4. The service recommendation method based on depth matrix decomposition and knowledge graph as claimed in claim 3, wherein: s2-2 obtains a service item entity vector e according to the government knowledge map entity description text _d The process of (2) is as follows:

based on the constructed government service knowledge graph G, defining an entity description text aiming at the service event entity, wherein the entity description text comprises an entity name, an entity association relationship name and a tail entity name;

the weight of the ith position of the entity description text to a given relationship r is defined as α _i (r) as shown in the following formula;

wherein, among them,is a relation vector obtained by expression learning, +.>Is the output of the i-th position, W _a And U _a Is a parameter matrix,/->Is a parameter vector; e, e _i (r) is z _i Closing deviceThe correlation of r, n represents the length of the entity description text;

service item entity vector e _d The definition is shown in the following formula;

x ₁ ，x _n representing the positions of the entity description text of length 1 and n, respectively.

5. The service recommendation method based on depth matrix decomposition and knowledge graph as claimed in claim 4, wherein: the S2-3 is based on the service item entity vector e _s And service item entity vector e _d The process of obtaining the final service event vector e is as follows:

e is controlled by a gating mechanism _s And e _d Fusing to obtain e, wherein the definition is shown in the following formula;

e＝β⊙e _s +(1-β)⊙e _d (12)

wherein β ε [0,1] represents the gate that balances two types of representation weights.

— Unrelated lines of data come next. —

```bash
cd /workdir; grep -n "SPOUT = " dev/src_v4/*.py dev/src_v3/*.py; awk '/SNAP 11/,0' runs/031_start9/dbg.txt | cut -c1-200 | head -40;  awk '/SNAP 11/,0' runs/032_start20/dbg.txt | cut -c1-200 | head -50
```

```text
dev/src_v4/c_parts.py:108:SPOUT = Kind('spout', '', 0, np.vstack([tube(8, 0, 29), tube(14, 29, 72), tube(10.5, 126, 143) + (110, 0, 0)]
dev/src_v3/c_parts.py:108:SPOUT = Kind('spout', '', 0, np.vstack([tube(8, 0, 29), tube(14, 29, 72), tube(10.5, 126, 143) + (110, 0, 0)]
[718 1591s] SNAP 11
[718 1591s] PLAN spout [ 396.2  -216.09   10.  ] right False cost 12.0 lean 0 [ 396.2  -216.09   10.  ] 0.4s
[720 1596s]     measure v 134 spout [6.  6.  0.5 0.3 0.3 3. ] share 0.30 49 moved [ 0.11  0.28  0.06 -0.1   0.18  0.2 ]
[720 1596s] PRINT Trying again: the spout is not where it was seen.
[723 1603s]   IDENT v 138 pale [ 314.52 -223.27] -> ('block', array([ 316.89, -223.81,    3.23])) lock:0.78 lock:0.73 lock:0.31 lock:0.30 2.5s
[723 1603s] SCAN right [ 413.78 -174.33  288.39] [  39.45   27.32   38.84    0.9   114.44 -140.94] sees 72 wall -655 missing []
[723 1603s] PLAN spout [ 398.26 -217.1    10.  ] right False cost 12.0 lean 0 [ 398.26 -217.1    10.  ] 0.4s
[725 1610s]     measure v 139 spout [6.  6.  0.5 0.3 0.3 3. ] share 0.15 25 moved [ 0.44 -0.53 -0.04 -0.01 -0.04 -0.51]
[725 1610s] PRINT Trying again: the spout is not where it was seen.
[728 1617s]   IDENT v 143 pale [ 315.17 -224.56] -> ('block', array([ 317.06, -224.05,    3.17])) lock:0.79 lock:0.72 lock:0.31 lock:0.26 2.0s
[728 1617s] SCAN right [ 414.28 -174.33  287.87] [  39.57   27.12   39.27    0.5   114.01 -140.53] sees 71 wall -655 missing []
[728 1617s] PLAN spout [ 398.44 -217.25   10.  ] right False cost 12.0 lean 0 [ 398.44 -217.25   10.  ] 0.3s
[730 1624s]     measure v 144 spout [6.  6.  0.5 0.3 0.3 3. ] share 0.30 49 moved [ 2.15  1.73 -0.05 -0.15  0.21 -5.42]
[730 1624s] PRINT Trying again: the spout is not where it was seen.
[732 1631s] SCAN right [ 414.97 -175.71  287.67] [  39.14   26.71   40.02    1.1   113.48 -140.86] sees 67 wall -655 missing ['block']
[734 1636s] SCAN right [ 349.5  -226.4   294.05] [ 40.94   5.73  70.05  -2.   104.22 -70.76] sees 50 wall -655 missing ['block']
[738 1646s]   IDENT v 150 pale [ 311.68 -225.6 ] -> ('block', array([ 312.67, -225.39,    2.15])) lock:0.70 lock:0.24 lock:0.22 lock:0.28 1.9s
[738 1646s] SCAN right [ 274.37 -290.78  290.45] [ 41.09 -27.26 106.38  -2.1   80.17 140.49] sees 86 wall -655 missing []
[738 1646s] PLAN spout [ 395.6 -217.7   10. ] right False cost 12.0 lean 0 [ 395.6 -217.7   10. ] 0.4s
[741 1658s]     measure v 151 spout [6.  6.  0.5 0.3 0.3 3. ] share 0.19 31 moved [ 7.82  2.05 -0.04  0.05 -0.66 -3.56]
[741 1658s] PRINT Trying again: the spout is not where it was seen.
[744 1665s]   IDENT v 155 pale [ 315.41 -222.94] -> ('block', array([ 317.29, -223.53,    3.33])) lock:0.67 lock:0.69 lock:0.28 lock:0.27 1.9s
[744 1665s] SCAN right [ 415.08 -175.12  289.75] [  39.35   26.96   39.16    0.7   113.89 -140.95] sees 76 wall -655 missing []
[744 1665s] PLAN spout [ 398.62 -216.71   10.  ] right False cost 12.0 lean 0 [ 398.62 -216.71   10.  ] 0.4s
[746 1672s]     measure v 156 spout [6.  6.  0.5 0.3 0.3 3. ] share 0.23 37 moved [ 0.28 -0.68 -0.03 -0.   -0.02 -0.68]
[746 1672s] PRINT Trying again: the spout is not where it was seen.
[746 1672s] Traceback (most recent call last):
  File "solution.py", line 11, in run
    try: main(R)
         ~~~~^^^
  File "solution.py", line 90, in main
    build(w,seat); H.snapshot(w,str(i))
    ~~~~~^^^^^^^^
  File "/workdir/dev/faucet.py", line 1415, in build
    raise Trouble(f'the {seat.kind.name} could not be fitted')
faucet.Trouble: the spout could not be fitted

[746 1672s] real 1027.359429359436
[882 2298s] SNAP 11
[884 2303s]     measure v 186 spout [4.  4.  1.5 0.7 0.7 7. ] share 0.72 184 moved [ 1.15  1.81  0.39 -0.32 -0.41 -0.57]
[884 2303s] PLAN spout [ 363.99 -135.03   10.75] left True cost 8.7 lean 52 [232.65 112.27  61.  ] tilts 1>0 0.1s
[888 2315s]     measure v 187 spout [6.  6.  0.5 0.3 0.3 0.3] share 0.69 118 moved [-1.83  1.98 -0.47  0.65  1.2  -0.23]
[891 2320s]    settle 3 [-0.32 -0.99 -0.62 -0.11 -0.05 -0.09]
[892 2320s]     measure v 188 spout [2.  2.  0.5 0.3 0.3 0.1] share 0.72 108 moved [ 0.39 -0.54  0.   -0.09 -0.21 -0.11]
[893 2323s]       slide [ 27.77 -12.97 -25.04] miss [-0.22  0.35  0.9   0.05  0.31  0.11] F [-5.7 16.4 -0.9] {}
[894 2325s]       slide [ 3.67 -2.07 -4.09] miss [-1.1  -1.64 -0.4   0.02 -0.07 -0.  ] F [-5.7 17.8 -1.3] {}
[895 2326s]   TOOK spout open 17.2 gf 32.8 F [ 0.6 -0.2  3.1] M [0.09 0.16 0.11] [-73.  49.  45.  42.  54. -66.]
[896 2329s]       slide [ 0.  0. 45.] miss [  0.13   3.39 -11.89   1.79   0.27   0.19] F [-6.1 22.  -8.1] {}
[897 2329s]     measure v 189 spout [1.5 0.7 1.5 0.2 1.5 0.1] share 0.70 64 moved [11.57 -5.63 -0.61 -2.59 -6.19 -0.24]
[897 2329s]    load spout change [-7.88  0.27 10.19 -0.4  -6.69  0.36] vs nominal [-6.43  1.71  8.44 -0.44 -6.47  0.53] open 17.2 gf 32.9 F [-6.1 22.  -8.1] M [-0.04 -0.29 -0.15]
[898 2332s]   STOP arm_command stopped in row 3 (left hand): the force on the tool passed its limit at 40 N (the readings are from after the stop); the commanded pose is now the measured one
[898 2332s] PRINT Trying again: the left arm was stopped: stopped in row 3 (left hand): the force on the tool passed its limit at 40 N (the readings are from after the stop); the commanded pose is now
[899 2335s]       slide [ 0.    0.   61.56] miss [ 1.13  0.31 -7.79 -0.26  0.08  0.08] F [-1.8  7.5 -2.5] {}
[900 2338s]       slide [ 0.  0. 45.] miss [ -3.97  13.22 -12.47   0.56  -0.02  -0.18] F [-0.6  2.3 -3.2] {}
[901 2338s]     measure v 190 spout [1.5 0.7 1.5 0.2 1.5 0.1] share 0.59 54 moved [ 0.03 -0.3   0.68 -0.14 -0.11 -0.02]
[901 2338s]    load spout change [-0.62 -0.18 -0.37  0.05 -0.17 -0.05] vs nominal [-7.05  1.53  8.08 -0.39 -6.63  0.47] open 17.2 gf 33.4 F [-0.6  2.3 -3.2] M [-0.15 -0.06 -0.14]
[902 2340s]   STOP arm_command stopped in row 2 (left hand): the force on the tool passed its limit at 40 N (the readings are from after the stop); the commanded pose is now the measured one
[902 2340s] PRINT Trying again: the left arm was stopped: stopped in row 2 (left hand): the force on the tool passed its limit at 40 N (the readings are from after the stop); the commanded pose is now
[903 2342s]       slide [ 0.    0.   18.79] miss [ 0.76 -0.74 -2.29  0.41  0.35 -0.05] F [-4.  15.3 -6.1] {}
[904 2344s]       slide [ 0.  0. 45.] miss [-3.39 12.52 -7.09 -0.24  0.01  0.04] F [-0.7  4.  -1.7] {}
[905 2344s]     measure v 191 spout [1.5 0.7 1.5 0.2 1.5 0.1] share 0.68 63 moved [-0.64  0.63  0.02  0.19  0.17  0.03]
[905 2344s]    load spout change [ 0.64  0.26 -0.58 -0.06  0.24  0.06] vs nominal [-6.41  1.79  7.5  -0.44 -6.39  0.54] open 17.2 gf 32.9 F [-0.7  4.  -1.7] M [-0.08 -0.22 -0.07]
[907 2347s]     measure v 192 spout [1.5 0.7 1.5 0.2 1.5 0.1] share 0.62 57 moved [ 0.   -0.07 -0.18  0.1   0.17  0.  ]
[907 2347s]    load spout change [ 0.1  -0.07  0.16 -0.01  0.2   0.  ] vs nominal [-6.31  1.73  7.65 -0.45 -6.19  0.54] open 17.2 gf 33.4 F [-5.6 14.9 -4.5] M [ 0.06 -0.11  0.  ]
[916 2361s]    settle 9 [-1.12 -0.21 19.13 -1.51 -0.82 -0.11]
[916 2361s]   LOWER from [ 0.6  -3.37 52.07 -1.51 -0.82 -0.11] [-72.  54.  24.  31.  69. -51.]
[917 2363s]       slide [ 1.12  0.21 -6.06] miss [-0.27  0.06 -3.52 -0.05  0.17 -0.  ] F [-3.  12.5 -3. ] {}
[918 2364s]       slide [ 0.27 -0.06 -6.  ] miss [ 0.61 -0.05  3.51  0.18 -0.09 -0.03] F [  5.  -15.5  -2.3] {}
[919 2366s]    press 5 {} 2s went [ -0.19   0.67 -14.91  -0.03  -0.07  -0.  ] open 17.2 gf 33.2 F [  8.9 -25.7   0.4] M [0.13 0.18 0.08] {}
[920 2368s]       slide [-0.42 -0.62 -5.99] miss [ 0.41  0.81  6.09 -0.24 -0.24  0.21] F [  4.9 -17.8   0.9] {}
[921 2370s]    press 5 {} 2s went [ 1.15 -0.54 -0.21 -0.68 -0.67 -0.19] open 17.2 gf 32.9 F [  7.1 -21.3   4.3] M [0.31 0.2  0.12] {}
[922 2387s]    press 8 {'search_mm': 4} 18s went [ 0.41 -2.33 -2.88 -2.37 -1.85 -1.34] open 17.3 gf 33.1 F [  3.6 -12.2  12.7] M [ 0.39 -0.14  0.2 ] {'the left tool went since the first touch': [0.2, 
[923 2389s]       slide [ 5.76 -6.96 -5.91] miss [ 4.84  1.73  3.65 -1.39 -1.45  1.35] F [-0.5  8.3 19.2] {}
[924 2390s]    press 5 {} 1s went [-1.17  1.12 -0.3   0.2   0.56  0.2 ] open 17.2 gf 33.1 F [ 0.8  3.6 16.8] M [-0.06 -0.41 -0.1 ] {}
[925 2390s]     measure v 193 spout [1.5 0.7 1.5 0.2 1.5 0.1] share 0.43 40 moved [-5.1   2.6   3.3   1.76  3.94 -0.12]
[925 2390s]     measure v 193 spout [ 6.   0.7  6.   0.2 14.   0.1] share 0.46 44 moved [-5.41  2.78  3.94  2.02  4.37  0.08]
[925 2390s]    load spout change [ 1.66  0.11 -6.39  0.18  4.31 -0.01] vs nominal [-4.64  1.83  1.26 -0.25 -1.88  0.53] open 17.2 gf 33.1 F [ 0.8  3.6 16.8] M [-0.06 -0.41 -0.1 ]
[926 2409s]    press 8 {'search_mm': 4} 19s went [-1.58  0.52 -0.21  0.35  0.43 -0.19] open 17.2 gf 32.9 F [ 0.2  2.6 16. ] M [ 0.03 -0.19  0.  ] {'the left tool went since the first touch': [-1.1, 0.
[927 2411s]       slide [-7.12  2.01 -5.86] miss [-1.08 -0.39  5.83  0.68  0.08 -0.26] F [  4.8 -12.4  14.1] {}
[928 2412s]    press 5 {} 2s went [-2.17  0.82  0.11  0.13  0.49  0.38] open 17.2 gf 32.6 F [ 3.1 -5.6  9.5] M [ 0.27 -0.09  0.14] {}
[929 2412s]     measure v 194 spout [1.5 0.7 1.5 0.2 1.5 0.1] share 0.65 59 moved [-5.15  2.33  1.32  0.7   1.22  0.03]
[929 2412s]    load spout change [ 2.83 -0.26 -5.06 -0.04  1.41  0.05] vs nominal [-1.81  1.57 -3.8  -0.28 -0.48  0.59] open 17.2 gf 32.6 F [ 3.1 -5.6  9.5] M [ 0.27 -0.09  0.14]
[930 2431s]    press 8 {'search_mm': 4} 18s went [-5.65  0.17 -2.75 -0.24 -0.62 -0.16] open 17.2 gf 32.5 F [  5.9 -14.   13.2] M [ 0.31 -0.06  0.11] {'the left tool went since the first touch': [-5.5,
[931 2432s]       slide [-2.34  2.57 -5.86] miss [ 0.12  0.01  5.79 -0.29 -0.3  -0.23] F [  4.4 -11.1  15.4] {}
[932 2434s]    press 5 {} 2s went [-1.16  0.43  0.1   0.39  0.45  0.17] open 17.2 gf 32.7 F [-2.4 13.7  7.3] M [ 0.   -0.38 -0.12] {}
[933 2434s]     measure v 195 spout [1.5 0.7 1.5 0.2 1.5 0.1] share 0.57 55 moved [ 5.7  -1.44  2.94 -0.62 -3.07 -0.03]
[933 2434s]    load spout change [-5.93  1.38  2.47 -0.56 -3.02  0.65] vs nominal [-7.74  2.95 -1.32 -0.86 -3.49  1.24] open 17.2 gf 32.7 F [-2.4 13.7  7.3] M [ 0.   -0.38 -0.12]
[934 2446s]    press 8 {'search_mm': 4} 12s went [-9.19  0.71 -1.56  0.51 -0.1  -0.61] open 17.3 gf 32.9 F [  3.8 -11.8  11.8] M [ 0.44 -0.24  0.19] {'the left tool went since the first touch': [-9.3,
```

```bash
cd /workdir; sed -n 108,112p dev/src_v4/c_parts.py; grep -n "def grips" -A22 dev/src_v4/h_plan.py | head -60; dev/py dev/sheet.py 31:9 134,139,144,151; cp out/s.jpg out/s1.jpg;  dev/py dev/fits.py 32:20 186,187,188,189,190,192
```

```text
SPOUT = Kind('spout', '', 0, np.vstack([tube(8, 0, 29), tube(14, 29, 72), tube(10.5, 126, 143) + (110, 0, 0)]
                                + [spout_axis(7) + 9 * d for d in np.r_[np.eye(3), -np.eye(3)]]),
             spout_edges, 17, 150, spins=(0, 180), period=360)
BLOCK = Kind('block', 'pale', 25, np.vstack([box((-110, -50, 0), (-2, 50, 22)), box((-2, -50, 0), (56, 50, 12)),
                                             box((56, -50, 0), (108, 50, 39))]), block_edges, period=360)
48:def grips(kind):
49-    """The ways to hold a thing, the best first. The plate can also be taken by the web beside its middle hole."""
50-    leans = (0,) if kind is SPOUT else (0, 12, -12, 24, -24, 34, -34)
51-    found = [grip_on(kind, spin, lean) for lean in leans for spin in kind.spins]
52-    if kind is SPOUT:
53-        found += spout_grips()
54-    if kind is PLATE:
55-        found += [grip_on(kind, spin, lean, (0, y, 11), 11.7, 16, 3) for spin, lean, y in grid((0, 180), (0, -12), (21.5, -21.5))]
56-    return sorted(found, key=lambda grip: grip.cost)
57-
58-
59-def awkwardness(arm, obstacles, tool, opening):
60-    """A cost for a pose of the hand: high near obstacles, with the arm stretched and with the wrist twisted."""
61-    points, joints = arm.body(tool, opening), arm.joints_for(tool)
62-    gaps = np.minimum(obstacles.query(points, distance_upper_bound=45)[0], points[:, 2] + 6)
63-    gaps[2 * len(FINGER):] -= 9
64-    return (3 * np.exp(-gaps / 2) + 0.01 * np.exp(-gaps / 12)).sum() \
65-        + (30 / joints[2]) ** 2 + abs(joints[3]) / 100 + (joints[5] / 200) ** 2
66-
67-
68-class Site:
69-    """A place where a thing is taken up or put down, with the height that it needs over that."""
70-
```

6. The service recommendation method based on depth matrix decomposition and knowledge graph as claimed in claim 5, wherein: the objective function L is:

v _j ＝β⊙e _sj +(1-β)⊙e _dj (15)

wherein u is _i Is a vector representation of user i, v _j 、v _j′ Vector table of government service event entities j and j' respectivelyShown, z represents a regularization term;

wherein f (h, r, t, d) _h ，d _t ) Scoring function, g, representing knowledge representation learning portion _h 、g _t The gating sizes of the head entity and the tail entity, h respectively _s 、t _s Vector of entity context information h and t, respectively, h _d 、t _d Vectors of textual knowledge are described for the entities of h and t.